Они вернулись в бар. Гор-Эркарт сидел на прежнем своем месте, Бертран дул ему в уши, будто никакого перерыва и не было. Маргарет придвинулась к Гор-Эркарту ближе некуда; Гор-Эркарт что-то сказал, Маргарет прыснула, но тут вошел Диксон и она мигом перестала смеяться и окинула его рассеянным взглядом: дескать, кто бы это мог быть; а впрочем, какая разница. Явились еще бокалы; в них необъяснимым образом оказался двойной джин. Конечно, заслуга Маконохи, в числе прочего обязанного препятствовать принесению крепких напитков. Чувство, характеризуемое Диксоном как «издержки возраста», понемногу охватывало Диксона; он уселся, взял джин и закурил. Ну и духотища здесь; ноги ноют; и вообще, когда все это кончится? Он было привстал, чтобы поговорить с Кристиной, но она уже сидела подле Бертрана, им не замечаемая, и со всей очевидностью слушала речи, обращенные к «дяде Джулиусу». Последний смотрел в пол — Диксон засек за ним эту манеру. Маргарет опять смеялась, раскачиваясь так, чтобы то и дело плечом задевать плечо Гор-Эркарта. Что ж, подумал Диксон, каждый имеет право при случае поразвлечься. Однако где Кэрол?

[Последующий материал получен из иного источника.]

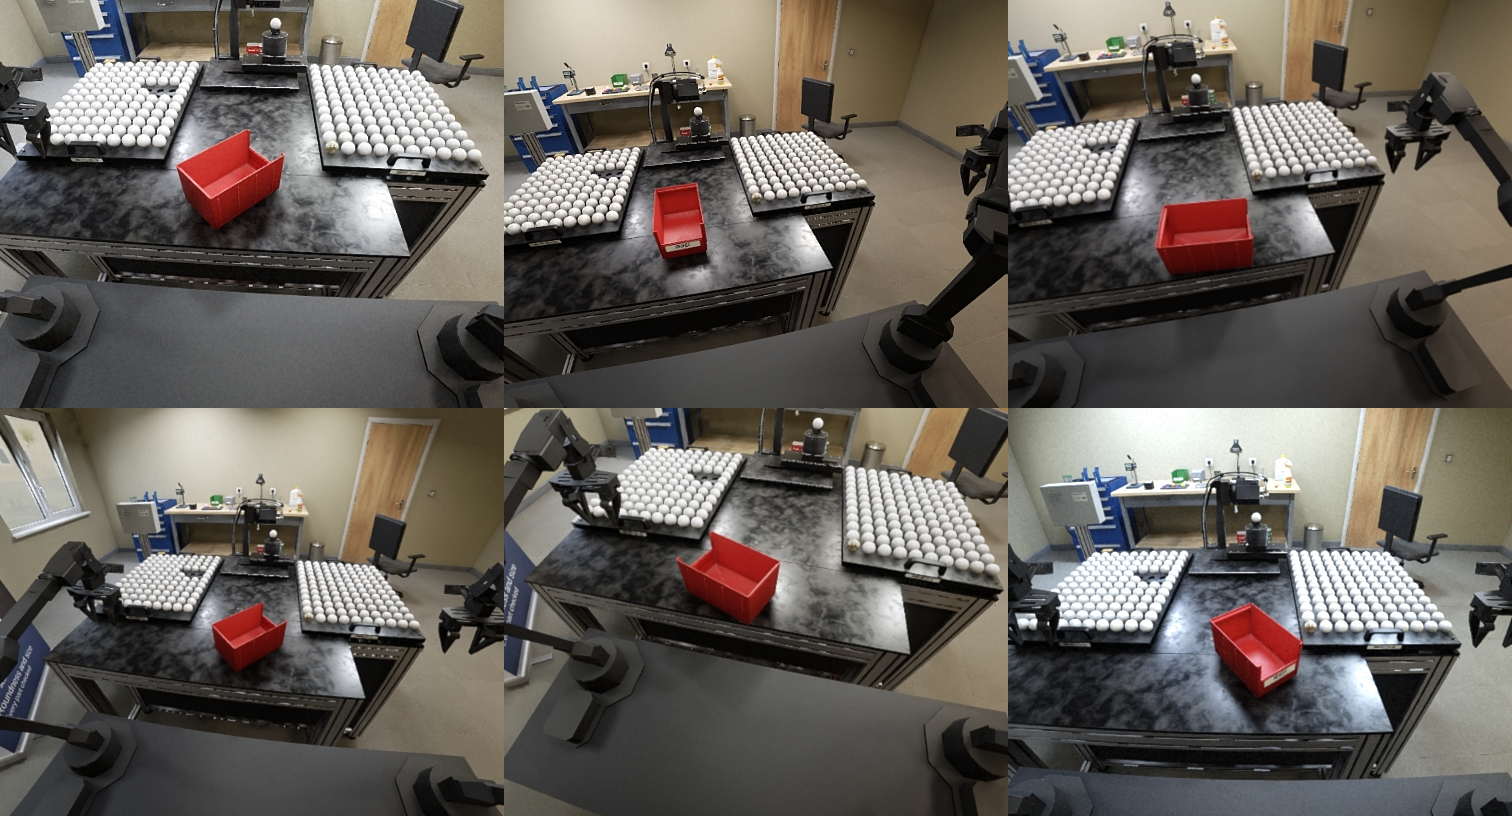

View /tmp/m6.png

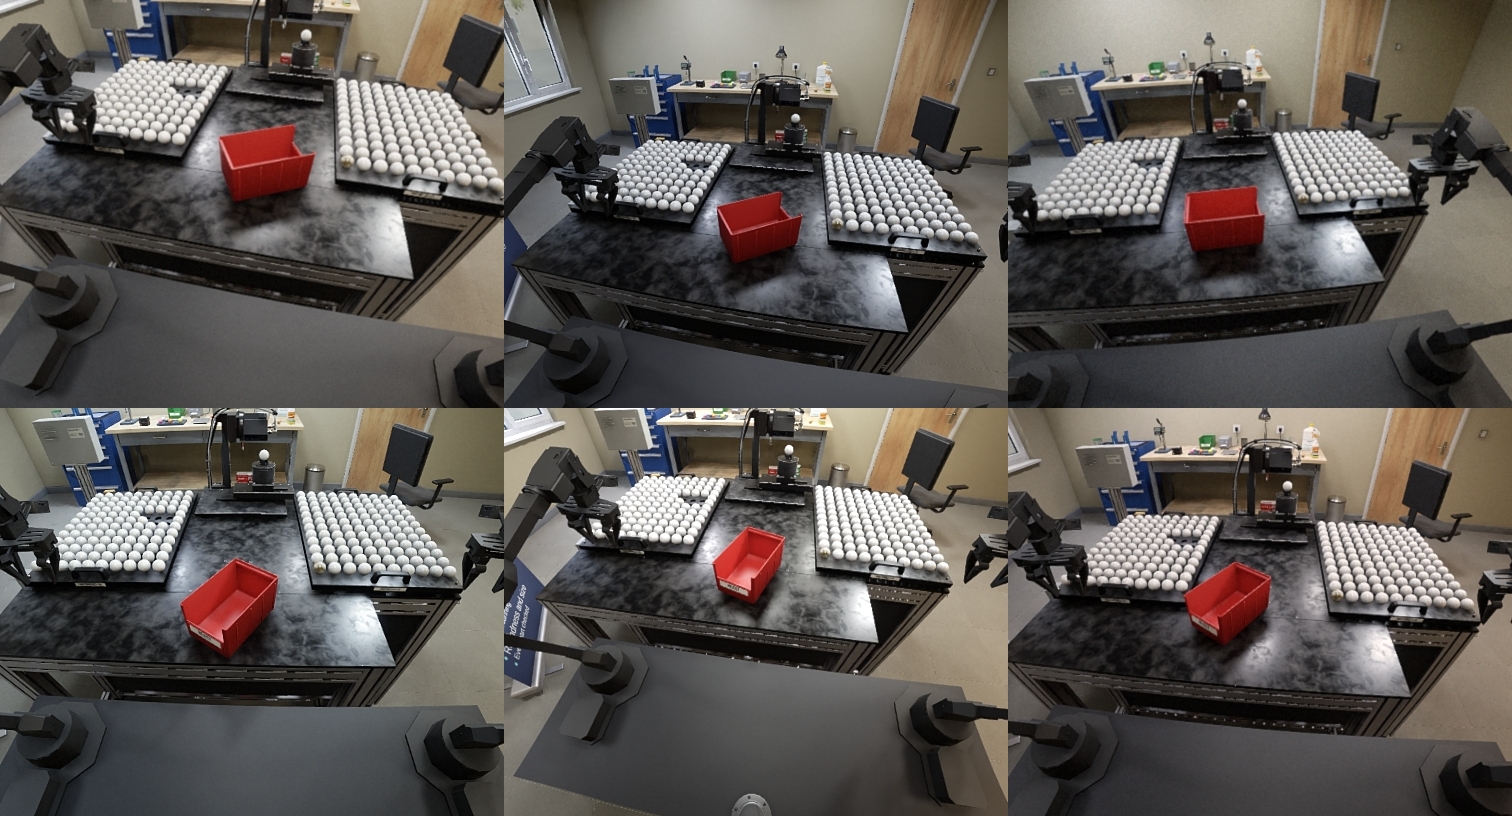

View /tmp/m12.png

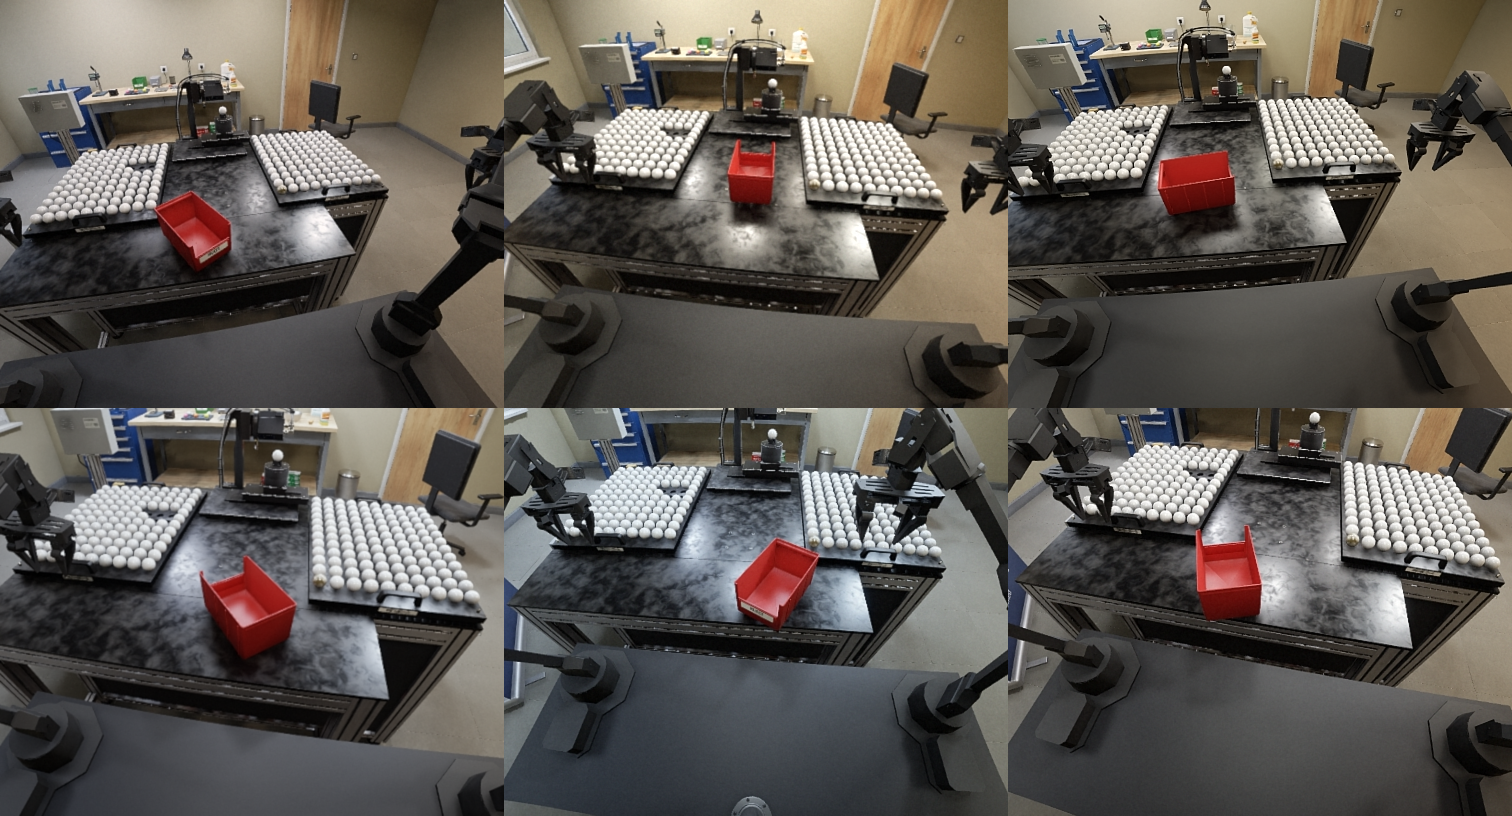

И тут появилась Кэрол. Она вошла с намеренной небрежностью — не иначе раздавила бутылочку где-нибудь в туалете, наедине с собой. Судя по выражению лица, кое-кого — а может, и всех — ждала сцена. Кэрол приближалась; Гор-Эркарт поднял взгляд и предпринял попытку передать ей некое послание посредством мимики. «Сами видите — я попал» — возможно, так послание выглядело бы в вербальном эквиваленте. В следующую секунду, единственный из присутствующих мужчин, он встал.
— Идемте, Джим, — довольно громко произнесла Кэрол и сменила траекторию. — Идемте танцевать. Полагаю, возражений не последует.
— Кэрол, что происходит?
— Мне и самой интересно.
— Вы о чем?
— Джим, вы прекрасно знаете, о чем я, если, конечно, не имеете привычки ходить с закрытыми глазами. А вы такой привычки не имеете. Меня, Джим, тошнит от процесса пробрасывания. По-моему, он затянулся, разве нет? — «Разве да?» — подумал Диксон. — Я вам это говорю совершенно спокойно, потому что я вас знаю. Я ведь вас знаю, разве нет? Я должна была кому-нибудь сказать, вот и выбрала вас. Вы не против?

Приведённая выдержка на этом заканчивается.